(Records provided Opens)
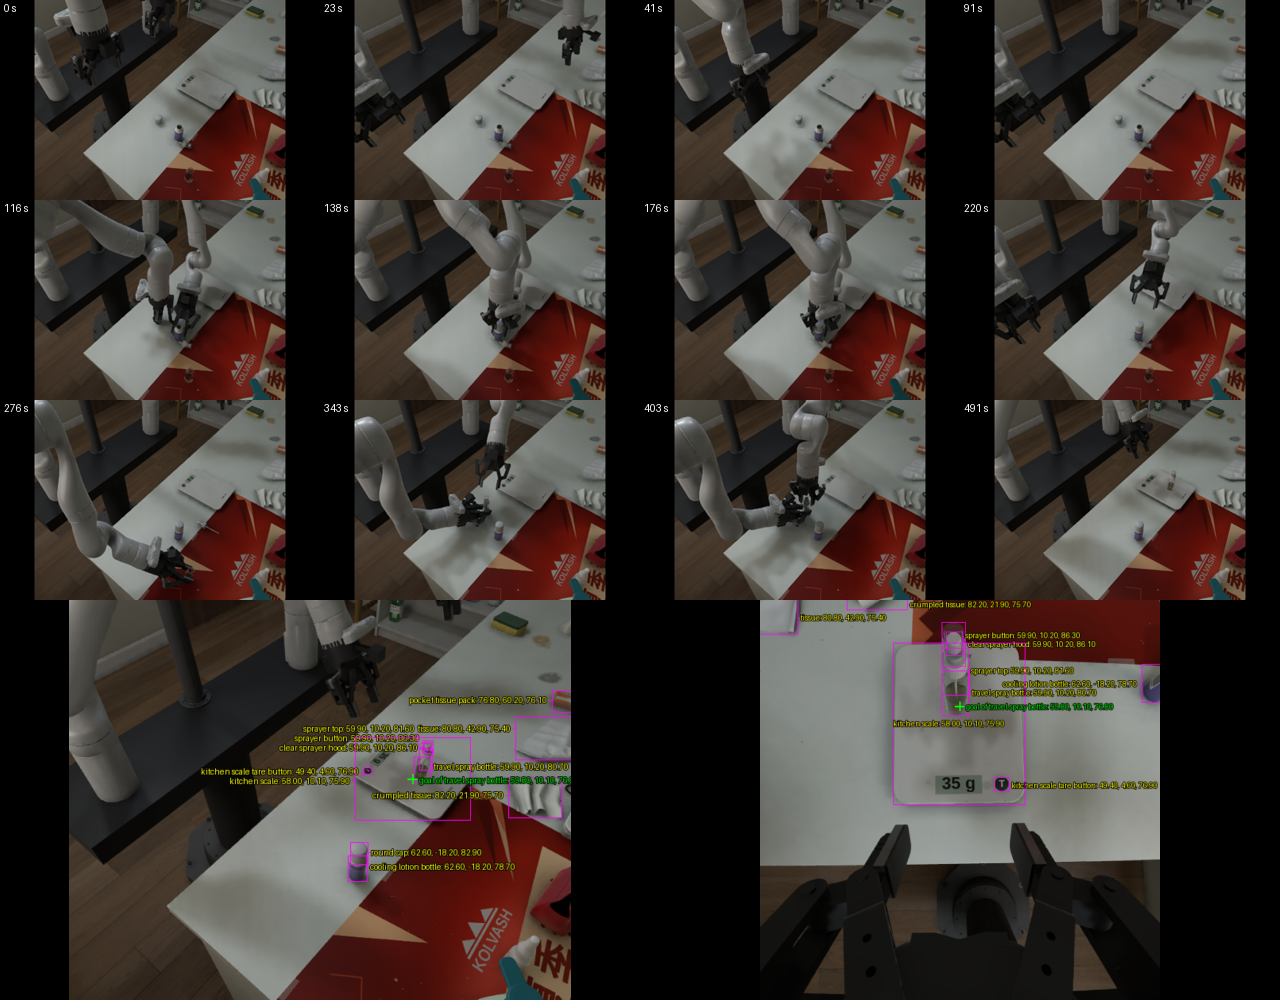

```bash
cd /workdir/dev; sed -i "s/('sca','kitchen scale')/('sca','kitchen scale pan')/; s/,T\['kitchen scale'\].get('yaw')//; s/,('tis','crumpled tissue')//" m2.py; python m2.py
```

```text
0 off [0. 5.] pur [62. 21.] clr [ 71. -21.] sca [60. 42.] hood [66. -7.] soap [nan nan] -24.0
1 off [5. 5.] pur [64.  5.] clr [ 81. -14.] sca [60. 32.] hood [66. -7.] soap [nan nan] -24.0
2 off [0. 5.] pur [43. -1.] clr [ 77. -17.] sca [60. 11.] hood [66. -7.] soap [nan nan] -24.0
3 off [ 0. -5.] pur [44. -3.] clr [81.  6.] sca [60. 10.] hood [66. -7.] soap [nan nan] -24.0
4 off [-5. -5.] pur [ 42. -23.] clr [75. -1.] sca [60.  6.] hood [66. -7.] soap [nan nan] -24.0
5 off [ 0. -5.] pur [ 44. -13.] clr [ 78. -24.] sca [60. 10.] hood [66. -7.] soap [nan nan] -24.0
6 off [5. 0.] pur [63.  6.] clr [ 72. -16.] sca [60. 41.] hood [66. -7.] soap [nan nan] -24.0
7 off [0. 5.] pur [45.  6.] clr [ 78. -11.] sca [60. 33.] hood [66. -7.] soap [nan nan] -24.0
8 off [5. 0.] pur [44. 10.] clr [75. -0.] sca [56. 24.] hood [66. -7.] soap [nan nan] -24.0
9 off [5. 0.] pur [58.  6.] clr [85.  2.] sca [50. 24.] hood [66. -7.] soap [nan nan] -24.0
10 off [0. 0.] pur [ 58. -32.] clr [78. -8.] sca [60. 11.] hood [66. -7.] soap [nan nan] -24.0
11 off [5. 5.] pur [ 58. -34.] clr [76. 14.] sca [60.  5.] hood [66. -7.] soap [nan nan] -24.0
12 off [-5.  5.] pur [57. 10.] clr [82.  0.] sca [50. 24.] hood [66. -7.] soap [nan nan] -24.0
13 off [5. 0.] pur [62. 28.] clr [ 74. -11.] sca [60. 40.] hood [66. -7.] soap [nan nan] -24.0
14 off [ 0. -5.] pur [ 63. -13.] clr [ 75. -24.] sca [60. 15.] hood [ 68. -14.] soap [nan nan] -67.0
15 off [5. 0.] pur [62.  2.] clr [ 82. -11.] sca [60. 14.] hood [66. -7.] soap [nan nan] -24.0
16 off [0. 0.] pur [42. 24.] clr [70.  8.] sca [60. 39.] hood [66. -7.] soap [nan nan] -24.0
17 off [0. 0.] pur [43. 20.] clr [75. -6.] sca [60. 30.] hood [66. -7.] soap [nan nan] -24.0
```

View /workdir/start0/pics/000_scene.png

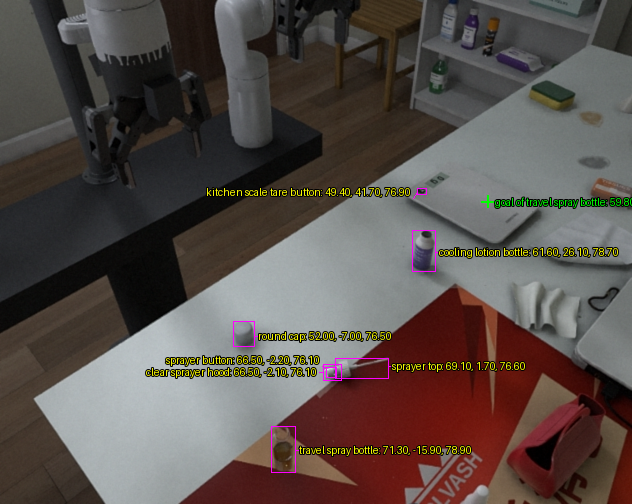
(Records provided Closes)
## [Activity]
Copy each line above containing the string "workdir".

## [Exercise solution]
cd /workdir/dev; sed -i "s/('sca','kitchen scale')/('sca','kitchen scale pan')/; s/,T\['kitchen scale'\].get('yaw')//; s/,('tis','crumpled tissue')//" m2.py; python m2.py
View /workdir/start0/pics/000_scene.png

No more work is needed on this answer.